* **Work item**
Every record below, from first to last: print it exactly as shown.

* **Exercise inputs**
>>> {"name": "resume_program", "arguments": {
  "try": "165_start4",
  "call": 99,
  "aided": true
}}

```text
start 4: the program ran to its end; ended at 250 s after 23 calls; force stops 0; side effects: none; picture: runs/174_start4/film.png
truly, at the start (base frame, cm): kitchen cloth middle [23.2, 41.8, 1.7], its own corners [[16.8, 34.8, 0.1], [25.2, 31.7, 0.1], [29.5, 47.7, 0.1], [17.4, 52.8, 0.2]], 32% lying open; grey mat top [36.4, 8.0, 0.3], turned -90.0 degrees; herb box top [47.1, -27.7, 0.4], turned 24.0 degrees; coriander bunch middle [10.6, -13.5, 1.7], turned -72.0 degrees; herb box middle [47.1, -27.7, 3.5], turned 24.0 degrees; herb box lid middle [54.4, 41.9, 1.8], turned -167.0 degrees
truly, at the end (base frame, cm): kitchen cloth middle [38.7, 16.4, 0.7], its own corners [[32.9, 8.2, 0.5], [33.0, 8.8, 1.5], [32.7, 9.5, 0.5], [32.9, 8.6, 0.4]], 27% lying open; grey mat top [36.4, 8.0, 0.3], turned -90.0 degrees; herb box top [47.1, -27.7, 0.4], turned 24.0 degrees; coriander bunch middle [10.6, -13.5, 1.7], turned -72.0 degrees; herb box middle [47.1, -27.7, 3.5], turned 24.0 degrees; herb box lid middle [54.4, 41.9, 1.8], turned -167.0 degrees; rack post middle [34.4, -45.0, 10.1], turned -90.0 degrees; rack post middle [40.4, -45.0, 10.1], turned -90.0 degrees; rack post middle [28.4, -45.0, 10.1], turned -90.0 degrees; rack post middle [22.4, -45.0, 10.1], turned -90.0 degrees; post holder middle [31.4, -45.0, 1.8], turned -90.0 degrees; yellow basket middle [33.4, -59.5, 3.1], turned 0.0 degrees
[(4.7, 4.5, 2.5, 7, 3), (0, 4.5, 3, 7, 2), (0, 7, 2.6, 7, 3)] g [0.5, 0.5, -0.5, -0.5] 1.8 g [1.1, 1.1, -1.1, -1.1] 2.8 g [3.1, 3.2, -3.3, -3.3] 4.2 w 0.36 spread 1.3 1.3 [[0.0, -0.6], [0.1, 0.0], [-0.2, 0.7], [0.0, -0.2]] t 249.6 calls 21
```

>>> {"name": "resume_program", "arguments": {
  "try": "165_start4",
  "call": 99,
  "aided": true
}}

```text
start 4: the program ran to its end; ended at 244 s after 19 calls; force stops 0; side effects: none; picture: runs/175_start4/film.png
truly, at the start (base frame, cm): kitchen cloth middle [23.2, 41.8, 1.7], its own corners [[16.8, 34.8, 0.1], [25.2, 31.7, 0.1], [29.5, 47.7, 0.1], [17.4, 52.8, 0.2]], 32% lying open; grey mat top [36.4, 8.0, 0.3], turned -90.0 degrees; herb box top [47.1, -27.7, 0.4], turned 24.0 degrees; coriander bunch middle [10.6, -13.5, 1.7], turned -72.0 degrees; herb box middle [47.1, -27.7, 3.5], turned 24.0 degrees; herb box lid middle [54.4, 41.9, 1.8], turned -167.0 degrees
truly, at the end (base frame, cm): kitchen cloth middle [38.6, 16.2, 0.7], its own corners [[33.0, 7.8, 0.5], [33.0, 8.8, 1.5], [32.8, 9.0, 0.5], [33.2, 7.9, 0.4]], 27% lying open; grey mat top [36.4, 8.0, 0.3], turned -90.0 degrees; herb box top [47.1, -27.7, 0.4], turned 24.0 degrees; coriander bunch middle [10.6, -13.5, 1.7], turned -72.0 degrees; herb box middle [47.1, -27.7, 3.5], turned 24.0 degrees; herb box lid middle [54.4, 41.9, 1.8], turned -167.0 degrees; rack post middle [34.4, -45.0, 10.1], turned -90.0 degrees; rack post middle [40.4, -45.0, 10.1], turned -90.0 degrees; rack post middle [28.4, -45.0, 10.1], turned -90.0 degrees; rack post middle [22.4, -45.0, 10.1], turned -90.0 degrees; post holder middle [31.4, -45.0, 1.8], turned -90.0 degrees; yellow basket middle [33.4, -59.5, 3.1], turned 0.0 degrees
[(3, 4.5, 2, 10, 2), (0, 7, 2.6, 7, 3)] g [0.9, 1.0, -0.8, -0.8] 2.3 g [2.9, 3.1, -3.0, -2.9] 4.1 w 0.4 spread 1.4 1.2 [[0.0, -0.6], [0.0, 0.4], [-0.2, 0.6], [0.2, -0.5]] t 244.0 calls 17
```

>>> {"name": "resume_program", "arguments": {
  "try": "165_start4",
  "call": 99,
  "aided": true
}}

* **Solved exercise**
>>> {"name": "resume_program", "arguments": {
  "try": "165_start4",
  "call": 99,
  "aided": true
}}

```text
start 4: the program ran to its end; ended at 250 s after 23 calls; force stops 0; side effects: none; picture: runs/174_start4/film.png
truly, at the start (base frame, cm): kitchen cloth middle [23.2, 41.8, 1.7], its own corners [[16.8, 34.8, 0.1], [25.2, 31.7, 0.1], [29.5, 47.7, 0.1], [17.4, 52.8, 0.2]], 32% lying open; grey mat top [36.4, 8.0, 0.3], turned -90.0 degrees; herb box top [47.1, -27.7, 0.4], turned 24.0 degrees; coriander bunch middle [10.6, -13.5, 1.7], turned -72.0 degrees; herb box middle [47.1, -27.7, 3.5], turned 24.0 degrees; herb box lid middle [54.4, 41.9, 1.8], turned -167.0 degrees
truly, at the end (base frame, cm): kitchen cloth middle [38.7, 16.4, 0.7], its own corners [[32.9, 8.2, 0.5], [33.0, 8.8, 1.5], [32.7, 9.5, 0.5], [32.9, 8.6, 0.4]], 27% lying open; grey mat top [36.4, 8.0, 0.3], turned -90.0 degrees; herb box top [47.1, -27.7, 0.4], turned 24.0 degrees; coriander bunch middle [10.6, -13.5, 1.7], turned -72.0 degrees; herb box middle [47.1, -27.7, 3.5], turned 24.0 degrees; herb box lid middle [54.4, 41.9, 1.8], turned -167.0 degrees; rack post middle [34.4, -45.0, 10.1], turned -90.0 degrees; rack post middle [40.4, -45.0, 10.1], turned -90.0 degrees; rack post middle [28.4, -45.0, 10.1], turned -90.0 degrees; rack post middle [22.4, -45.0, 10.1], turned -90.0 degrees; post holder middle [31.4, -45.0, 1.8], turned -90.0 degrees; yellow basket middle [33.4, -59.5, 3.1], turned 0.0 degrees
[(4.7, 4.5, 2.5, 7, 3), (0, 4.5, 3, 7, 2), (0, 7, 2.6, 7, 3)] g [0.5, 0.5, -0.5, -0.5] 1.8 g [1.1, 1.1, -1.1, -1.1] 2.8 g [3.1, 3.2, -3.3, -3.3] 4.2 w 0.36 spread 1.3 1.3 [[0.0, -0.6], [0.1, 0.0], [-0.2, 0.7], [0.0, -0.2]] t 249.6 calls 21
```

>>> {"name": "resume_program", "arguments": {
  "try": "165_start4",
  "call": 99,
  "aided": true
}}

```text
start 4: the program ran to its end; ended at 244 s after 19 calls; force stops 0; side effects: none; picture: runs/175_start4/film.png
truly, at the start (base frame, cm): kitchen cloth middle [23.2, 41.8, 1.7], its own corners [[16.8, 34.8, 0.1], [25.2, 31.7, 0.1], [29.5, 47.7, 0.1], [17.4, 52.8, 0.2]], 32% lying open; grey mat top [36.4, 8.0, 0.3], turned -90.0 degrees; herb box top [47.1, -27.7, 0.4], turned 24.0 degrees; coriander bunch middle [10.6, -13.5, 1.7], turned -72.0 degrees; herb box middle [47.1, -27.7, 3.5], turned 24.0 degrees; herb box lid middle [54.4, 41.9, 1.8], turned -167.0 degrees
truly, at the end (base frame, cm): kitchen cloth middle [38.6, 16.2, 0.7], its own corners [[33.0, 7.8, 0.5], [33.0, 8.8, 1.5], [32.8, 9.0, 0.5], [33.2, 7.9, 0.4]], 27% lying open; grey mat top [36.4, 8.0, 0.3], turned -90.0 degrees; herb box top [47.1, -27.7, 0.4], turned 24.0 degrees; coriander bunch middle [10.6, -13.5, 1.7], turned -72.0 degrees; herb box middle [47.1, -27.7, 3.5], turned 24.0 degrees; herb box lid middle [54.4, 41.9, 1.8], turned -167.0 degrees; rack post middle [34.4, -45.0, 10.1], turned -90.0 degrees; rack post middle [40.4, -45.0, 10.1], turned -90.0 degrees; rack post middle [28.4, -45.0, 10.1], turned -90.0 degrees; rack post middle [22.4, -45.0, 10.1], turned -90.0 degrees; post holder middle [31.4, -45.0, 1.8], turned -90.0 degrees; yellow basket middle [33.4, -59.5, 3.1], turned 0.0 degrees
[(3, 4.5, 2, 10, 2), (0, 7, 2.6, 7, 3)] g [0.9, 1.0, -0.8, -0.8] 2.3 g [2.9, 3.1, -3.0, -2.9] 4.1 w 0.4 spread 1.4 1.2 [[0.0, -0.6], [0.0, 0.4], [-0.2, 0.6], [0.2, -0.5]] t 244.0 calls 17
```

>>> {"name": "resume_program", "arguments": {
  "try": "165_start4",
  "call": 99,
  "aided": true
}}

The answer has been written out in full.